Crash calls once a week, via Skype from WJU (Wonderful Jesuit University), and when I ask “How has your week been?” he pulls up his calendar and uses that to prompt his memory. I’m delighted to be welcomed into his life, to walk along with him, through both the quotidian — the math test, finding a barber to cut his hair — and the memorable — he spoke to Madeleine Albright, he got into the class he really wanted to. To hear what he thinks these events mean, and a chance for him to ask me for what he needs. Books and key deposits. Calculus help.

I wonder if God takes equal delight in my invitation to be welcome within my calendar, my days, the seconds he set the beat for? As happy to hear how I feel about my finally getting the laundry not only done, but folded and put away, as He is to know that I went to Mass this morning. To know where I might have encountered “Garlic and sapphires in the mud."
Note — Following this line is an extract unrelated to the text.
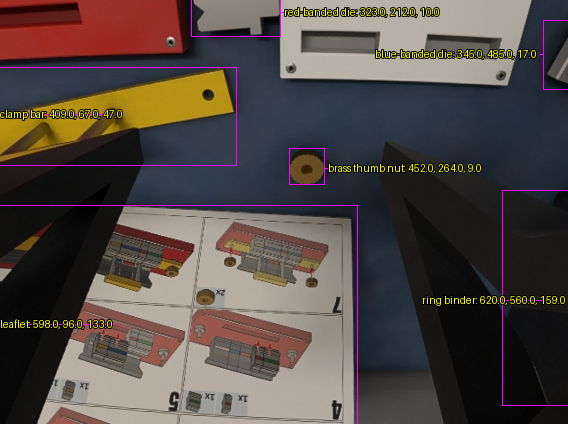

My relationship to time is still a complicated one, but there are blessings here, year round. But God, can I have my watch back now?


  1. What a meaningful ritual to have a blessing of calendars and watches. Those present must have a great desire to give their time to God in an intentional manner. Your reflection is very thought-provoking and motivating. Our pastor takes his calendar to the Tabernacle and prays there with it open. We are blessed with a pastor who is so committed to our Lord and to his people. Thank you for this post.

  2. Katherine10:10 AM

    Could you give more information on Fr Hamm's article, please? I know his "Rummaging for God" piece, but that was from 1994 ... thanks.